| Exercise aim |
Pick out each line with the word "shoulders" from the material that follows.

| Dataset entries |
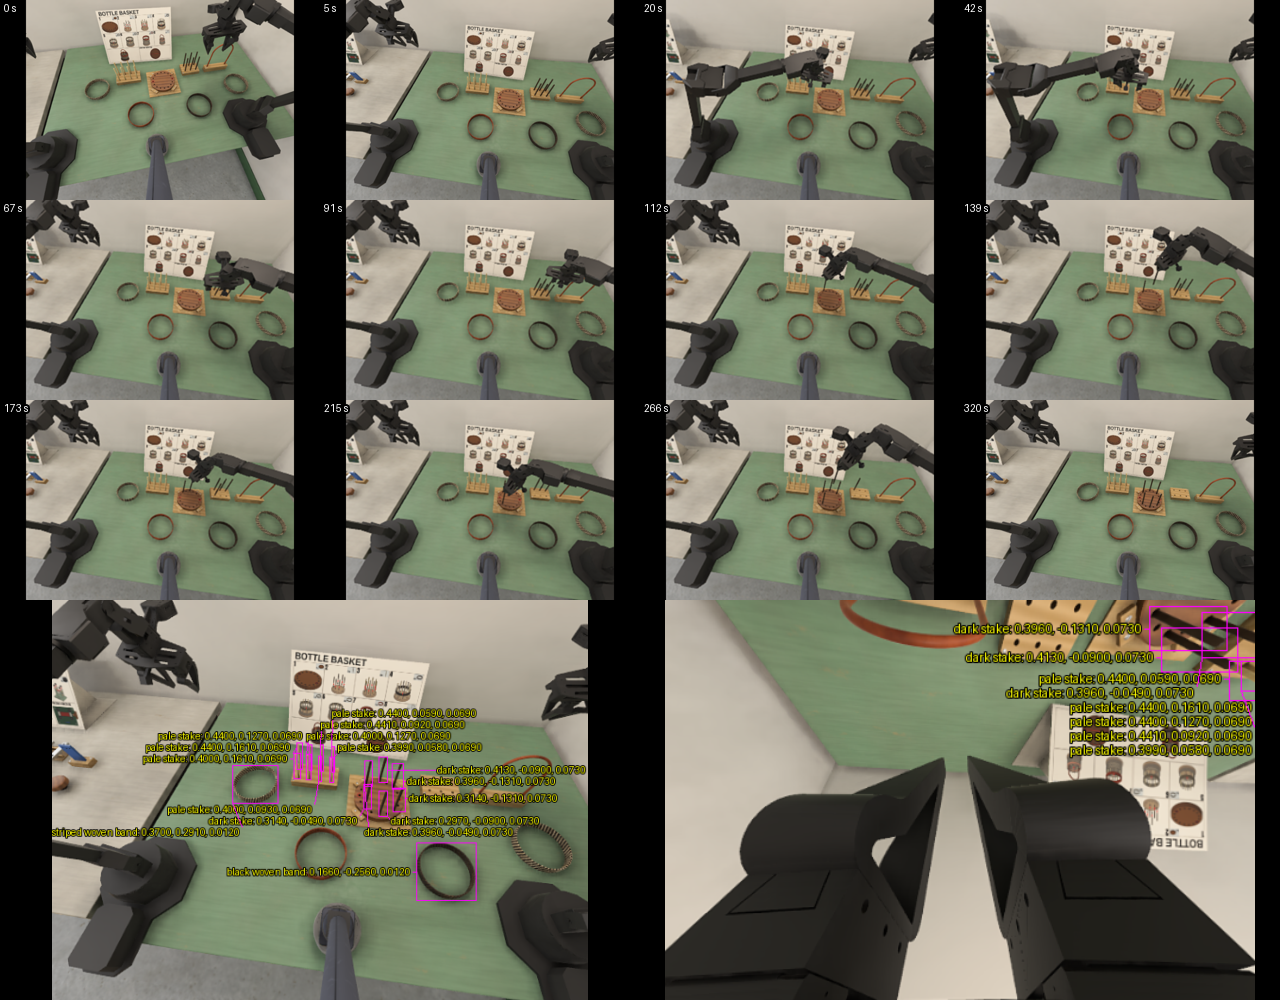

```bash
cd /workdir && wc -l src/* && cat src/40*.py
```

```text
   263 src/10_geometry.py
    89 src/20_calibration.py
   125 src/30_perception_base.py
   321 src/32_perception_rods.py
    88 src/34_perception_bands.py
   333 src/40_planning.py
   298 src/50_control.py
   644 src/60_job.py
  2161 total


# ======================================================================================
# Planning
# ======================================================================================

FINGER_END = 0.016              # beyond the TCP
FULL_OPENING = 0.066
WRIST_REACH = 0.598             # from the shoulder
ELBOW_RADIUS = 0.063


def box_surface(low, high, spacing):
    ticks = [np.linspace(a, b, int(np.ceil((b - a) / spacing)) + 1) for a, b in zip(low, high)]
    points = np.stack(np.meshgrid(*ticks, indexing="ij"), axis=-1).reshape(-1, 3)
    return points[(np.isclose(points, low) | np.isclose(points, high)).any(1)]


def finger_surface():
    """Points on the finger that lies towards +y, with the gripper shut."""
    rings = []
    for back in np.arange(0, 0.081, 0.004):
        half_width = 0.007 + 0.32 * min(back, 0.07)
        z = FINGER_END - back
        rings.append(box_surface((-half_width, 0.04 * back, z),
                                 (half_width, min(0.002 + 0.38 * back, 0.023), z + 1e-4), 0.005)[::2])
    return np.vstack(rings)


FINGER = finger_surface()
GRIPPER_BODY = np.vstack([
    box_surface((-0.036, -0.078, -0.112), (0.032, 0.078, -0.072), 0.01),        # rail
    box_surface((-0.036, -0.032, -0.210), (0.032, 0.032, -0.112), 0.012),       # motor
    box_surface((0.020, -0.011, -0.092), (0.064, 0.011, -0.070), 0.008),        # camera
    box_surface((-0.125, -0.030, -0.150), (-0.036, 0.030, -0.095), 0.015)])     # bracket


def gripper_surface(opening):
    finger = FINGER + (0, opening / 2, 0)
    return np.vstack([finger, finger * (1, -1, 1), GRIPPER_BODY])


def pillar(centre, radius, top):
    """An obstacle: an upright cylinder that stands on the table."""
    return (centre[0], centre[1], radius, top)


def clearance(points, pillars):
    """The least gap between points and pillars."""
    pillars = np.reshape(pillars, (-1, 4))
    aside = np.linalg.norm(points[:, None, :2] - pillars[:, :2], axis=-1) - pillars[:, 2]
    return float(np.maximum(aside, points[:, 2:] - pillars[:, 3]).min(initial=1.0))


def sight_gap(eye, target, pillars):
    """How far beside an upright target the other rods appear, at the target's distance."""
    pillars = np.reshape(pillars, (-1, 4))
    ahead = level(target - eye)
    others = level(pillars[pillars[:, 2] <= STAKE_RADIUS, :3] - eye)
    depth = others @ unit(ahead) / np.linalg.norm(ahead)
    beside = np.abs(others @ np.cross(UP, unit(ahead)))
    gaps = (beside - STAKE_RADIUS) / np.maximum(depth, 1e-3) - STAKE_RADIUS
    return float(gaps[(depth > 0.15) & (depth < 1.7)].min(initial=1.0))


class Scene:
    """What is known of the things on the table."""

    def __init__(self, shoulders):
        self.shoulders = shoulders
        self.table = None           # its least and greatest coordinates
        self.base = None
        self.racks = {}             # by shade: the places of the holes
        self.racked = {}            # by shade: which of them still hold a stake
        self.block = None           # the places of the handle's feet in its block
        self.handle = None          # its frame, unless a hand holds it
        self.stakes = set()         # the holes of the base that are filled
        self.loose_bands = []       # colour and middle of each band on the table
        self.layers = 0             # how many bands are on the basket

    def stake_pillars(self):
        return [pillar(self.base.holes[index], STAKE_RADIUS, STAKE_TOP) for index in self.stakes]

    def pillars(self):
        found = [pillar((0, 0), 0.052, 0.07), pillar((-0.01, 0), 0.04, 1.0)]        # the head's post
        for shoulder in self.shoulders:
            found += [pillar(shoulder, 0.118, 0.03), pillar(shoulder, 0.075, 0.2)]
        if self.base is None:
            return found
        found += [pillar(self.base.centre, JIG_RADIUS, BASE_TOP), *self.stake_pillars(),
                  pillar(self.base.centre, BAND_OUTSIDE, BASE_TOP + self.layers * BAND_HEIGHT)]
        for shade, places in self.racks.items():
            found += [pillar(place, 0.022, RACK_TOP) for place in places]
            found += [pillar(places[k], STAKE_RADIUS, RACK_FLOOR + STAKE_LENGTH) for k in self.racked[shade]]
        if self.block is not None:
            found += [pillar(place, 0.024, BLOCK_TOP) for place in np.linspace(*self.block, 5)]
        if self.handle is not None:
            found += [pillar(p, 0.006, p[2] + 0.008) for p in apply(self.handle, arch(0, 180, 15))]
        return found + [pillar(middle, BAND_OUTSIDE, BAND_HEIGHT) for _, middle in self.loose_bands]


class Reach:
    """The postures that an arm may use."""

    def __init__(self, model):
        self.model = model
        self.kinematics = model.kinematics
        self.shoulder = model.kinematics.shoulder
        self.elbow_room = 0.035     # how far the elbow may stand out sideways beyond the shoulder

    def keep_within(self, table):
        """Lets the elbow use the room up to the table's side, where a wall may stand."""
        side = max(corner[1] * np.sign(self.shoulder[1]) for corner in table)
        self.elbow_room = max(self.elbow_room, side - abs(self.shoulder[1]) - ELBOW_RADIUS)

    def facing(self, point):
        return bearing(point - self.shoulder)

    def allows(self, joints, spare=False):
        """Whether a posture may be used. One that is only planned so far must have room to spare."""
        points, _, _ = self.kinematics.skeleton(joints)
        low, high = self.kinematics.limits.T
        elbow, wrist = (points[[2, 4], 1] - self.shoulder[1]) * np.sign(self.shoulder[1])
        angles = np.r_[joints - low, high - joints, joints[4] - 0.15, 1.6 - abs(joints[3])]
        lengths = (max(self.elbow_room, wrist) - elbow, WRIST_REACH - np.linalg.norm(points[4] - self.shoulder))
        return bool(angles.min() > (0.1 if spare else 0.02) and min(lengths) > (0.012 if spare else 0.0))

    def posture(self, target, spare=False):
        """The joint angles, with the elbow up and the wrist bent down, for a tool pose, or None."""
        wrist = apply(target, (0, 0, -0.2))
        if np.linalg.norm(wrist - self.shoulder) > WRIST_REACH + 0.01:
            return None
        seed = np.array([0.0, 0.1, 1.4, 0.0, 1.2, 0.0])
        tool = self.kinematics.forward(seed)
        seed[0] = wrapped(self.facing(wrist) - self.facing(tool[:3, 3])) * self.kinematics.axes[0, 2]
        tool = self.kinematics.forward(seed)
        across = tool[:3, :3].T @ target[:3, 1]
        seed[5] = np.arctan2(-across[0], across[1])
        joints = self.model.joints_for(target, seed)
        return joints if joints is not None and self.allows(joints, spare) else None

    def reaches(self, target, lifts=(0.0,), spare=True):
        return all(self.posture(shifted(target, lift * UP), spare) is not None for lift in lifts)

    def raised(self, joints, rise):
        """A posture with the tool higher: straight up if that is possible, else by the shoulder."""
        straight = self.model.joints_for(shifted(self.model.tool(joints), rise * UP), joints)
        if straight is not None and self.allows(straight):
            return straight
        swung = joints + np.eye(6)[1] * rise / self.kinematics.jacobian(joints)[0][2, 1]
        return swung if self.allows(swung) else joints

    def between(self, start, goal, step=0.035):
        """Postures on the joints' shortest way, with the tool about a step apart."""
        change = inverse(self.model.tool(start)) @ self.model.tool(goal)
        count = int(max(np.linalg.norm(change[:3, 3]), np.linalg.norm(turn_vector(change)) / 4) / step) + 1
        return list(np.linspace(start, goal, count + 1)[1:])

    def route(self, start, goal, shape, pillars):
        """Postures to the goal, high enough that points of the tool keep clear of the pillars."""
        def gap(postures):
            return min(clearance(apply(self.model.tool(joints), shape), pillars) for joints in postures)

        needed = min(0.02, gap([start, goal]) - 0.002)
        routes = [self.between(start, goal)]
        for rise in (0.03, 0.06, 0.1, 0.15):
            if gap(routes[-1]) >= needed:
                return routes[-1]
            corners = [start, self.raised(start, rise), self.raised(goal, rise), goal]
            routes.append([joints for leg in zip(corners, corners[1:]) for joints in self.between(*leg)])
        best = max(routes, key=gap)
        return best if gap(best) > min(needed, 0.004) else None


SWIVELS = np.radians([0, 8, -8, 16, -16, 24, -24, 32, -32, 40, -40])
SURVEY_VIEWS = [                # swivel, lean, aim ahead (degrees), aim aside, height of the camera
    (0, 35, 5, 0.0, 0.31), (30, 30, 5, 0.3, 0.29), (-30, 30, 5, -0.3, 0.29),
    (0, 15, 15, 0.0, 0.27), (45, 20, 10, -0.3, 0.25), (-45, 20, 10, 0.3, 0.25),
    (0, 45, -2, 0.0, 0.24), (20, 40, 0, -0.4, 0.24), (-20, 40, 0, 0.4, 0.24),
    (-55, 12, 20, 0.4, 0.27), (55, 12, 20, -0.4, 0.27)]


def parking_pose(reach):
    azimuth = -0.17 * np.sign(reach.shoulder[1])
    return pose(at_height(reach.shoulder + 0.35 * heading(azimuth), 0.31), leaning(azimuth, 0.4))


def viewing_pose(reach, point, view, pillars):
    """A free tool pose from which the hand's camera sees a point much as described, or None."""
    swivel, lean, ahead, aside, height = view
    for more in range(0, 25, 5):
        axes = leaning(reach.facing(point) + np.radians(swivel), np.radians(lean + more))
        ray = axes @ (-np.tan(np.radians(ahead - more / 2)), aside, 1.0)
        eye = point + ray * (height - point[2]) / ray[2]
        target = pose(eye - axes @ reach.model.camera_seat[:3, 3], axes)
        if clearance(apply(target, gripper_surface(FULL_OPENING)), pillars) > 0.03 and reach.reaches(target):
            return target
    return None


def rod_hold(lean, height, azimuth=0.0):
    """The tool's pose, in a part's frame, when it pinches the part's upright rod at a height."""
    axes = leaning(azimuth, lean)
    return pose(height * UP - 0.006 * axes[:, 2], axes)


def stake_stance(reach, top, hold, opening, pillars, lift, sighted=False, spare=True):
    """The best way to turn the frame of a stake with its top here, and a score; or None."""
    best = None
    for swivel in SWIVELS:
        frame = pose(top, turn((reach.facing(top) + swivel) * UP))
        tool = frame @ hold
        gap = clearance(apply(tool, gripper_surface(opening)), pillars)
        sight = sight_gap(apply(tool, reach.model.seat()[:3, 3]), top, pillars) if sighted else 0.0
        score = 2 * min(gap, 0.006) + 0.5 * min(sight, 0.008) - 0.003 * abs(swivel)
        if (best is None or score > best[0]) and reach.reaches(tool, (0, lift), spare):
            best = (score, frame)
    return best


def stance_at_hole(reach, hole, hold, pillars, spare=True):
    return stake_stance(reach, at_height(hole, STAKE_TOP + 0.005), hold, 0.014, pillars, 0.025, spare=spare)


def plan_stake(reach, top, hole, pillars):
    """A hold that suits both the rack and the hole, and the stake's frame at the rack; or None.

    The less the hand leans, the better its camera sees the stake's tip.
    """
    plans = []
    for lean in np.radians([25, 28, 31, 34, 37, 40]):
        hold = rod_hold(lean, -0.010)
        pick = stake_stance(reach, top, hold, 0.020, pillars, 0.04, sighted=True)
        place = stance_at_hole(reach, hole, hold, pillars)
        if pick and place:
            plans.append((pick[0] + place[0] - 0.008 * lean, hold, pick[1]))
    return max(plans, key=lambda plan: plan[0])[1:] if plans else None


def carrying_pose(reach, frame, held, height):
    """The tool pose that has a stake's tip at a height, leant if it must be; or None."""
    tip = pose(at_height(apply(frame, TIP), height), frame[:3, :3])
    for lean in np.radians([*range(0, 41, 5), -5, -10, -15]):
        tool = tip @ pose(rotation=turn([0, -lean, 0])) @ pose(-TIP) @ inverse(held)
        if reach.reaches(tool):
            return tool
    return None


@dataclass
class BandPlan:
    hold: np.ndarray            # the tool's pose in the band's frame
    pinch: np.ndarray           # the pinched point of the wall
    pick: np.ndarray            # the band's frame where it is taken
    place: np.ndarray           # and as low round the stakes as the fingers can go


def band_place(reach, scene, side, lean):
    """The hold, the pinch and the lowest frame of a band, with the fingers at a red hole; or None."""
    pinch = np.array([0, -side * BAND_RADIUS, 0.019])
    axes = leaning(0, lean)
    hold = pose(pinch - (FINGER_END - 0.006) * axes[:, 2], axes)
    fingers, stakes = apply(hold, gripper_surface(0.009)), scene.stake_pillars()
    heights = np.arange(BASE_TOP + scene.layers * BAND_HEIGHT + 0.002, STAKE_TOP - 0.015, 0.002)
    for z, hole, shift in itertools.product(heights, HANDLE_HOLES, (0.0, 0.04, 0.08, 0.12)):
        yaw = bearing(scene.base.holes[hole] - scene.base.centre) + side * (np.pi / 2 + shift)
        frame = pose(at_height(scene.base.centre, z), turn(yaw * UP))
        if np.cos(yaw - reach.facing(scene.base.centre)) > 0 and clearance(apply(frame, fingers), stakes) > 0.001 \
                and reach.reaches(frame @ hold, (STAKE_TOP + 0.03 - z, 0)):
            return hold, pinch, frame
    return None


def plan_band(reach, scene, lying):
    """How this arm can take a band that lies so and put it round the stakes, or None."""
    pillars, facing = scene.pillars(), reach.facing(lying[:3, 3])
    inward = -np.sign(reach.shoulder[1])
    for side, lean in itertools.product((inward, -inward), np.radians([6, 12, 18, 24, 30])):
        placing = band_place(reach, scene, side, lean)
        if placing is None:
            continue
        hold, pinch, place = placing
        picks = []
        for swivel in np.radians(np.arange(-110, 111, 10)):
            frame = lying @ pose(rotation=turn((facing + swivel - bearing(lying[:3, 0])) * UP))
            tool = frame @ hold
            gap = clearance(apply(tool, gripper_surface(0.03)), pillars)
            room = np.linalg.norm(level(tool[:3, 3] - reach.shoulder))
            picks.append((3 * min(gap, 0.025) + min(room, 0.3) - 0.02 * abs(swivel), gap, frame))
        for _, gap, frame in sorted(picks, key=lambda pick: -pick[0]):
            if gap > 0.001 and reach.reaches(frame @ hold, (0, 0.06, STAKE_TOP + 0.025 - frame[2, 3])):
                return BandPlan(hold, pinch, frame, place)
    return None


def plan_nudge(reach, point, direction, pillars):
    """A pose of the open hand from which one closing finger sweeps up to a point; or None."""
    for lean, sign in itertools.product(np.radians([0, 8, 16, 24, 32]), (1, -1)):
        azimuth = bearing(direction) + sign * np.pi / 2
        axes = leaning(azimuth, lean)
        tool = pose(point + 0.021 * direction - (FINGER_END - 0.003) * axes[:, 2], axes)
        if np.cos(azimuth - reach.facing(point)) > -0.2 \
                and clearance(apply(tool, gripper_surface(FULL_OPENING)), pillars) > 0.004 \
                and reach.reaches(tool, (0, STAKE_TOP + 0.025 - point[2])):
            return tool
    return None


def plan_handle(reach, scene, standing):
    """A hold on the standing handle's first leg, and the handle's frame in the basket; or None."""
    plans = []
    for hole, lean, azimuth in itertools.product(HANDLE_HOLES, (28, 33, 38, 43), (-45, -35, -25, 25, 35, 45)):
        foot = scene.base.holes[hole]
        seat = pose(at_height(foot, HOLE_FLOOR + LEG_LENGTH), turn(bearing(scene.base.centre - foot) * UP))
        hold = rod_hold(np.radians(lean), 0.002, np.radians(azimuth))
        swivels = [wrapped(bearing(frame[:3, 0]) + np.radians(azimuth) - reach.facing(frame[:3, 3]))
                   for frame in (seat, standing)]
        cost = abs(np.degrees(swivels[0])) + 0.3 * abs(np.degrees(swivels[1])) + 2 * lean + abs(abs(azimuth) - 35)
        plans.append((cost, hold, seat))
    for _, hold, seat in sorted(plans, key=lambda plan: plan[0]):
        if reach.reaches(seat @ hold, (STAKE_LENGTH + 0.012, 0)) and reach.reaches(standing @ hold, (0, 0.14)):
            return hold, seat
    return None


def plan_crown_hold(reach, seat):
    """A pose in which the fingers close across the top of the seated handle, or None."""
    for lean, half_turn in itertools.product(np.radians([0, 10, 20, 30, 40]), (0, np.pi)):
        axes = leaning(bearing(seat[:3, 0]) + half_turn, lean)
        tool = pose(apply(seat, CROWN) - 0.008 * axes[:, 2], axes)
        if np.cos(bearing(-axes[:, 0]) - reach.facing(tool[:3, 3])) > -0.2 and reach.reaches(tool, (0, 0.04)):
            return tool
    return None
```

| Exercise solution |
    def __init__(self, shoulders):
        self.shoulders = shoulders
        for shoulder in self.shoulders:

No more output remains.